As always -- my soul speaks my truths to me -- in rhyme...
I can't recollect the last time I've seen me;
The heart break - rough endings make life hard to see.
The statutes that mark who I was - who I am;
Somehow interweave into life's acrid plan.
In pity I sink,
Lost passion - I shrink;
I sit on a precipice - ripe on the brink.
My fervor, my zeal - my excitement for life;
Now sullied, deflated - no more deemed a 'wife'.

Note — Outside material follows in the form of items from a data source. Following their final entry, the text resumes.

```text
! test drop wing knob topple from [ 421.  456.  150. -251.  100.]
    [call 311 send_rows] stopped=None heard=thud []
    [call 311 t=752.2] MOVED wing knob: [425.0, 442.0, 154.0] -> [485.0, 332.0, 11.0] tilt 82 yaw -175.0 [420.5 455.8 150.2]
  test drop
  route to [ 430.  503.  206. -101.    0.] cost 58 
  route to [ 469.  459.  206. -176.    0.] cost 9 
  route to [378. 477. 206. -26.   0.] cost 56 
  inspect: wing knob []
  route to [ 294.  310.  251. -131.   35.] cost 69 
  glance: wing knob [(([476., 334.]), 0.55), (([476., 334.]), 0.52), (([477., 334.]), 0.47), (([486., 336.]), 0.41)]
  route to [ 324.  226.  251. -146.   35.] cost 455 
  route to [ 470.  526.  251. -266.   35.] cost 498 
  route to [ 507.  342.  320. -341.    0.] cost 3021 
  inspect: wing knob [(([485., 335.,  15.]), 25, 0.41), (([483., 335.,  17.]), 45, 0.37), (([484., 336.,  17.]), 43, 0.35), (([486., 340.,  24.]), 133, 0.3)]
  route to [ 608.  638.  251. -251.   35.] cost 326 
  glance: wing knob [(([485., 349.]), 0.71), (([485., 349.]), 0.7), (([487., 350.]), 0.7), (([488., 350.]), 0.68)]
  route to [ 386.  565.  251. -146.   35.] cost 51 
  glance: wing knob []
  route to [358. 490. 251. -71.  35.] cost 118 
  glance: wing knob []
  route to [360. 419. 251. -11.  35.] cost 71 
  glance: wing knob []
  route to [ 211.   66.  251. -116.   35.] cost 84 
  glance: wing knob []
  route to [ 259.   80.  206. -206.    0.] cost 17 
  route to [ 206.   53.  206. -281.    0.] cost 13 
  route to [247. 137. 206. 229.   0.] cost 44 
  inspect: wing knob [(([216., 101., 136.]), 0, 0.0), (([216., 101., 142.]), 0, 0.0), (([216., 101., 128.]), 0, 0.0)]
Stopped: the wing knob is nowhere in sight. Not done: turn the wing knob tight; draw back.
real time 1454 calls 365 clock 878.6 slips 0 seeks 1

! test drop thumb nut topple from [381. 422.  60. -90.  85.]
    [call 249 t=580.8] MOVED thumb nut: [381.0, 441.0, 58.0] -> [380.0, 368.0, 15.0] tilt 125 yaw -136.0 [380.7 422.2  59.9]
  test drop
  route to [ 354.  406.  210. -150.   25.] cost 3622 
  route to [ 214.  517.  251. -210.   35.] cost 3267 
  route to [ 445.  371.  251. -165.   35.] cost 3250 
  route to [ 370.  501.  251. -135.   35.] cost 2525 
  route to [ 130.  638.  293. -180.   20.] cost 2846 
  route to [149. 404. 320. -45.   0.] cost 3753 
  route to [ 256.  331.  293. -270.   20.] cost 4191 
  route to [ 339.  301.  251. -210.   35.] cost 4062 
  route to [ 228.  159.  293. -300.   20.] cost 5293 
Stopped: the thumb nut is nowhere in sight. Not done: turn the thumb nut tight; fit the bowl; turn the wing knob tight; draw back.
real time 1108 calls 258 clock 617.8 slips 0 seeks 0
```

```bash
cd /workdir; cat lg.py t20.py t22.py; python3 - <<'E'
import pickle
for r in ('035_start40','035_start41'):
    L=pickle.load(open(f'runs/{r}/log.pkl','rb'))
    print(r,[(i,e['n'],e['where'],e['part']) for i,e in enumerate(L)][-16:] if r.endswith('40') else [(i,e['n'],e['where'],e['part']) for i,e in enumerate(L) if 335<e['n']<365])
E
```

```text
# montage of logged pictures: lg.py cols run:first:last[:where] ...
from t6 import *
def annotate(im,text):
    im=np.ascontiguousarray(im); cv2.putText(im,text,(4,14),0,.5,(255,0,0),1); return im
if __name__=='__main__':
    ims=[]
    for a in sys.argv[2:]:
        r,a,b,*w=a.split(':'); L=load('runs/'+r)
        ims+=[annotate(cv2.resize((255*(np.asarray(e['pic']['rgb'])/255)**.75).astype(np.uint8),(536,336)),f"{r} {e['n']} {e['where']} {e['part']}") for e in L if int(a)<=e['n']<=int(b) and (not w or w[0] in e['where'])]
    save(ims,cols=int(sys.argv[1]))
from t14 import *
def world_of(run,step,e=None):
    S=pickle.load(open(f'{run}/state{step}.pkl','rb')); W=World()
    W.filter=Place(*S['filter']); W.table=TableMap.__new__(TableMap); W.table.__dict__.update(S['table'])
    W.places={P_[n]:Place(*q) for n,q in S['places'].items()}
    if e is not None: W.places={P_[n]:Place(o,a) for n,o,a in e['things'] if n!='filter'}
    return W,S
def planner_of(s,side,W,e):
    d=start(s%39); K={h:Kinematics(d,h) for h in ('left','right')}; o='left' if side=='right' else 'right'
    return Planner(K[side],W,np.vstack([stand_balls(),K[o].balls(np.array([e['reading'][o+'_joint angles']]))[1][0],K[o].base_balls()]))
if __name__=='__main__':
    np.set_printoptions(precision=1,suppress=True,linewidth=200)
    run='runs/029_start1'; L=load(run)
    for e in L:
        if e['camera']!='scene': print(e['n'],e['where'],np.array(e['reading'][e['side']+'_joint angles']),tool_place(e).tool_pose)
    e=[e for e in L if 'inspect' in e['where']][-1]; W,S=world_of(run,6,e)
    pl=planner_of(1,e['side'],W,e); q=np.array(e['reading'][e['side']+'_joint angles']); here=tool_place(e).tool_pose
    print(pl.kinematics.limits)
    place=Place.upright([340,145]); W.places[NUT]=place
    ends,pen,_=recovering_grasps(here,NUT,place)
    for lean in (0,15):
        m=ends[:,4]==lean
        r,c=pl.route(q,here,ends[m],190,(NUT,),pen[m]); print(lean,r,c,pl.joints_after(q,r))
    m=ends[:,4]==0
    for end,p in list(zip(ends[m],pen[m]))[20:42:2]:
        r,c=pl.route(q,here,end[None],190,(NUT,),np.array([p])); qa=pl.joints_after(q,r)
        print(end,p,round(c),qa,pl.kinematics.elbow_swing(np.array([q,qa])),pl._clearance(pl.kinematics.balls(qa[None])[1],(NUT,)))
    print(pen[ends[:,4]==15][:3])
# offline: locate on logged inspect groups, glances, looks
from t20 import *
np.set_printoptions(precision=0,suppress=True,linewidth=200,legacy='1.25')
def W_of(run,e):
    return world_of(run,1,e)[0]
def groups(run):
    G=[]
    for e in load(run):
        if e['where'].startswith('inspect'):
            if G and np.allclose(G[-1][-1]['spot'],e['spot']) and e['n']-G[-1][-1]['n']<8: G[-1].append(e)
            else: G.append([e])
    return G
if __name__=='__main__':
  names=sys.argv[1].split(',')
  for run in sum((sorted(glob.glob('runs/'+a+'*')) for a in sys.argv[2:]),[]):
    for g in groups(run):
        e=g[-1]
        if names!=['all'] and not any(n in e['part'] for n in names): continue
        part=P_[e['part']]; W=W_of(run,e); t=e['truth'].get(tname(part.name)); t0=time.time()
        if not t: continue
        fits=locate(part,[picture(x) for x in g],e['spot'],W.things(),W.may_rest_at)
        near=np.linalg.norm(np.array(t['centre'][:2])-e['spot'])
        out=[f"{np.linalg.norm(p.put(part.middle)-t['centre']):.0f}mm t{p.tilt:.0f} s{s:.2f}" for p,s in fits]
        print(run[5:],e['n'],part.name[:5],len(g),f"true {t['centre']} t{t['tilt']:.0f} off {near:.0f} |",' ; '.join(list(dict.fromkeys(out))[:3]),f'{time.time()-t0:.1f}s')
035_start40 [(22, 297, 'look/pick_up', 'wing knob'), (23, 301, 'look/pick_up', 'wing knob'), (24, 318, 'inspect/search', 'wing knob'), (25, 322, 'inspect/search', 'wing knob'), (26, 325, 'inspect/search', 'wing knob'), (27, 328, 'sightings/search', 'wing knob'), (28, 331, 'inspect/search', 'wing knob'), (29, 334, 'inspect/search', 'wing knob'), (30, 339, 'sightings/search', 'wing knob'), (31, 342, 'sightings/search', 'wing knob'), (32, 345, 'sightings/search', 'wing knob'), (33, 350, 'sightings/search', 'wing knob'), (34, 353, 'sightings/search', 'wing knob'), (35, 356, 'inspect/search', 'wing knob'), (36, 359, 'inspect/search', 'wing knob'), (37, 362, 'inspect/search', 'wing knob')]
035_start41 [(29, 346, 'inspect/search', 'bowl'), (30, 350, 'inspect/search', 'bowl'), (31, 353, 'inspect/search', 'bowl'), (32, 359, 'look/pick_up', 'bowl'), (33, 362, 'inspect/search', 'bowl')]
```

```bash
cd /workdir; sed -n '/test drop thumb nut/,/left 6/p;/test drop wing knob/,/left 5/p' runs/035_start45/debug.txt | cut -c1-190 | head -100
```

A newer reflection stares back in my face,
There's no recognition within this new space.
Where is it I've gone?
Why can't I move on?
Why do I stray inward - alone and withdrawn?
How do I fit into this new state of being?
How long before viewpoints innately sound freeing?
I wallow in silence - it screams from inside...
The damage still rages as I seek my pride.
In stillness I pray
I'll fight for the day
I see myself in a less cynical way.
Life's goals now elude me - they're hidden within.
My memories haunt me - I see where I've been.
As age creeps upon me - somehow I must find
A way to repurpose this soul - so maligned.
But where do I start?
I can't find a chart
That shows how to fix a mistreated old heart.
And thus, here I am - all alone - save for Thee;
My Constant Redeemer - as always - near me.
My lasting reminder I still have a chance
To break free my chains and embrace in life's dance.
On verge of despair
With this solemn prayer
I pray - give me strength as I go back to square...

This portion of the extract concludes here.